Both Disciples and Roman Catholics share an intention to live and
teach in such a way that, when the Lord comes again, the Church
may be found witnessing to the faith of the apostles. By preserving
the memory of what the apostles taught, and by proclaiming and living
it anew for the present day, both Disciples and Roman Catholics
believe that they maintain continuity with the apostolic witness,
forming a living tradition that is ‘built upon the foundation of
the apostles and prophets, Christ Jesus himself being the cornerstone'
(Eph 2:20).
28.
Memory, as in biblical usage, is more than a recalling to mind of
the past. It is the work of the Holy Spirit linking the past with
the present and maintaining the memory of that on which everything
depends — the faith itself and the Church which embodies that faith.
Through the Spirit therefore the power of what is remembered is
made present afresh, and succeeding generations appropriate the
event commemorated. The Spirit keeps alive the sense of the faith
in the whole community, and lavishes a variety of charisms that
enable it to live in the memory of Jesus Christ. In the Eucharist
especially, the Spirit makes Christ present to the members of the
community.
29.
Both Disciples of Christ and Roman Catholics celebrate the Eucharist
regularly and frequently — at least every Sunday. Although they
have differences in the understanding of the Eucharist, they are
one in the conviction that the communion willed by God takes on
a specific reality at the Lords Supper. In fact, the celebration
of the Eucharist renews, makes real and deepens visible fellowship
with God. In the eucharistic gathering, they celebrate God's salvation
given through Christ as a gift, a gift which empowers for service.

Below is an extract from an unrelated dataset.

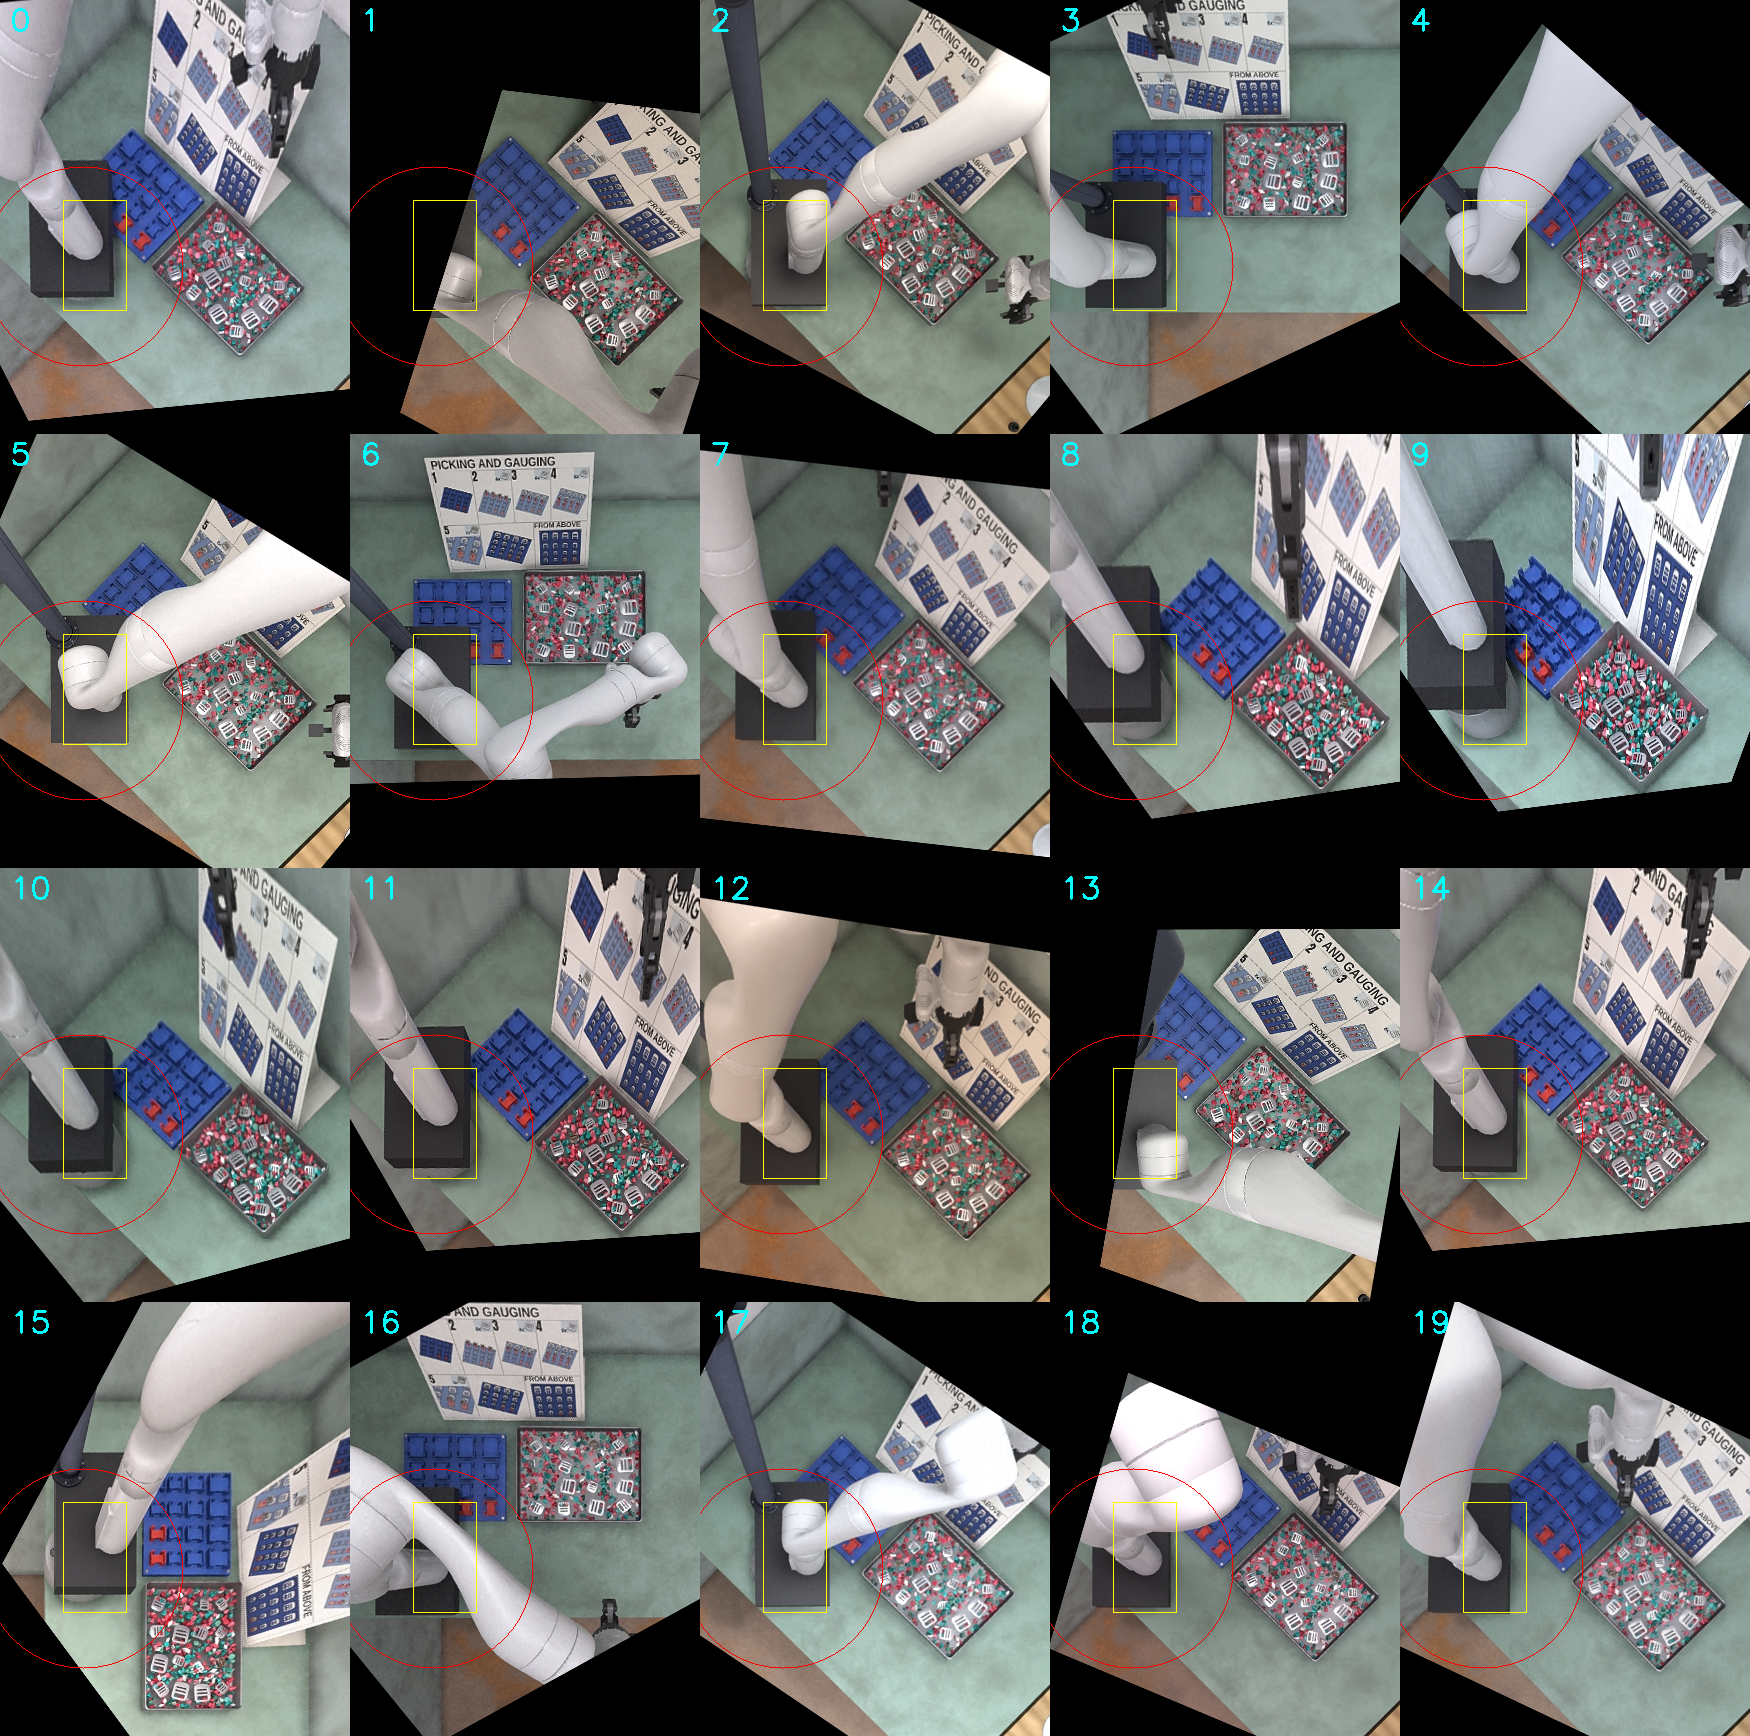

To participate in the eucharistic celebration is to be reaffirmed
in membership of the people of God, to be empowered by Christ through
the Holy Spirit and so to be made a part of the work of reconciliation
in the world.
30.
The Eucharist is an act through which a divine reality otherwise
more or less hidden emerges and is made present. What is revealed
is the plan of salvation, the good news that Jesus Christ reconciles
humanity to the Father. The Eucharist both symbolizes and makes
present, together with the gift of Christ himself, the salvation
offered through him. In it faith is freshly evoked and is further
nourished in the participant; for the community the essential elements
of Christian faith and life are expressed. 31. The Eucharist is
a communal event. In it Christians are bound with Christ and with
one another. It is the action that most fully expresses the fellowship
that is the Church. Here also Christians know more deeply and strengthen
the hands that unite their local community with other local Christian
communities. Furthermore, they find themselves impelled by eucharistic
communion to extend themselves in care for all those in God's creation,
especially those who suffer. Indeed, the Eucharist is essential
to the being and mission of the Church of God in the world. Christians
acknowledge that a test of their credibility to the world as a symbol
of God's presence can be found in the quality of the communion among
themselves and with others.
32.
God in Christ invites to the Eucharist, and through the Holy Spirit
binds together into one body, all who break the one loaf and share
the one cup. At the Lords table the unity of the Church is accomplished,
for believers are joined to Christ and to one another. Thus, precisely
because the celebration of the Eucharist is the climax of the Church's
life, disunity among Christians is felt most keenly at the Eucharist;
and their inability to celebrate the Lords Supper together makes
them less able to manifest the full catholicity of the Church.
TEACHING
AND CONTINUITY WITH THE APOSTOLIC COMMUNITY
33.
Disciples and Roman Catholics are convinced that in their faith
they must remain in continuity with the apostles, even if they understand
what this demands in different wars. This common conviction challenges
them to explore the ways in which each has remained in continuity
with the apostolic community, and to explore as well the possibility
that each might be enriched by gifts remembered and exercised more
fully by the other. As they have come to understand each other better,
they have realized that each continues to retain many of the ways
in which Apostolic Tradition is maintained.
34.
Both receive the Scriptures as a normative witness to the apostolic
faith. Both agree as well that the history of the Church after the
writing and formation of the New Testament canon belongs to the
Church's continuity in Apostolic Tradition, even though they have
different emphases in understanding the significance of that history.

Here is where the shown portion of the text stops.